Preclinical neuroscientist interested in awake fMRI in rodentsBrain fMRI in rodent animal models is a fundamental tool for exploring brain functions. However in rodents one requires anesthetics to control stress level and reduce motion. While anesthesia does maximize experimental control, it affects brain activity and restricts the type of experiments one can perform. Several have shown how it is possible to image awake animals but in the majority of cases this involves using a combination of initial anesthesia followed by forced restraint. These studies have shown that anesthesia has implications for BOLD signals. We describe a strategy for awake rat fMRI which relies on habituating the animal to a gentle restraint ("snuggle sleeve") and a head restraining system (see Figure 1). The goal was to show that any level of anesthesia during the process perturbs the study under investigation and that the head posting method combined with extensive training and habituation can provide better results for fMRI.

The setup used for is shown in Figure 1. Rats were slowly acclimated using short but systematic training procedure in a mock scanner setup. Rats were trained eight days prior to fMRI scans. Each training day lasted half hour with animal in mock scanner, head posted and with gradient sounds (~140dB). Custom made “snuggle sleeves” were adjustable to enhance comfort and guarantee restraint while still allowing access to head-nut and paws. After several sessions rats entered voluntarily into the “snuggle sleeve”; no initial anesthesia was required. Following a session blood was drawn and corticosteroid levels (stress hormone) was measured.

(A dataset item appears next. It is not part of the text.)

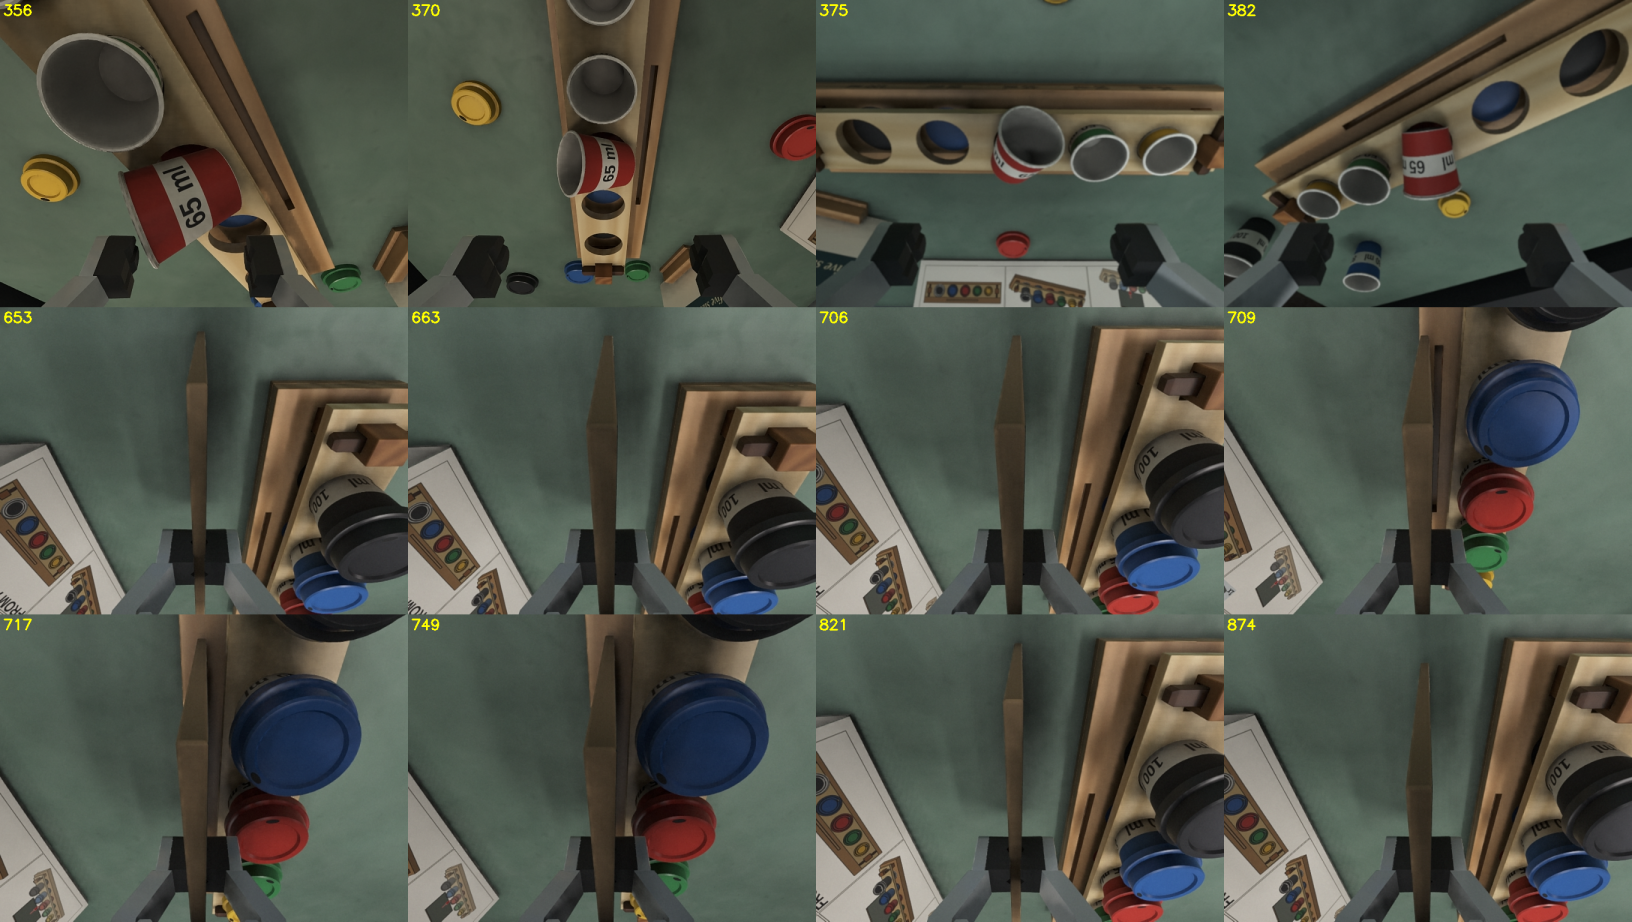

10 male Sprague Dawley rats (325-400g) were used in this study. Two fMRI sessions consisting of a 1) resting state fMRI, and 2) stimulus-evoked fMRI were conducted sequentially on the awake rats. The same experiments were then repeated under anesthesia ( ~1% isoflurane/O2). Resting-statefMRI lasted 8 minutes (no external stimuli). Stimulus-evoked fMRI was comprised of 6 repetitive stimulus ON/OFF blocks (2sec-off/12sec-on/36sec-off). The air-puff stimuli used consisted in a 5 g force innocuous stimuli on right hind paw. MR experiments were carried out on a Bruker Clinscan 7T. We used an EPI sequence with TR= 2000ms, TE=18ms, in-plane resolution= 0.38mmx0.38mm, slice thickness=0.5 mm, number of repetitions=240 for resting-state fMRI and 150 for stimulus-evoked fMRI. Post-hoc analysis on head motion was estimated using FSL’s MCFLIRT tool. The motion timeseries was calculated to measure the root-mean-square displacement from one time point relative to the preceding time point.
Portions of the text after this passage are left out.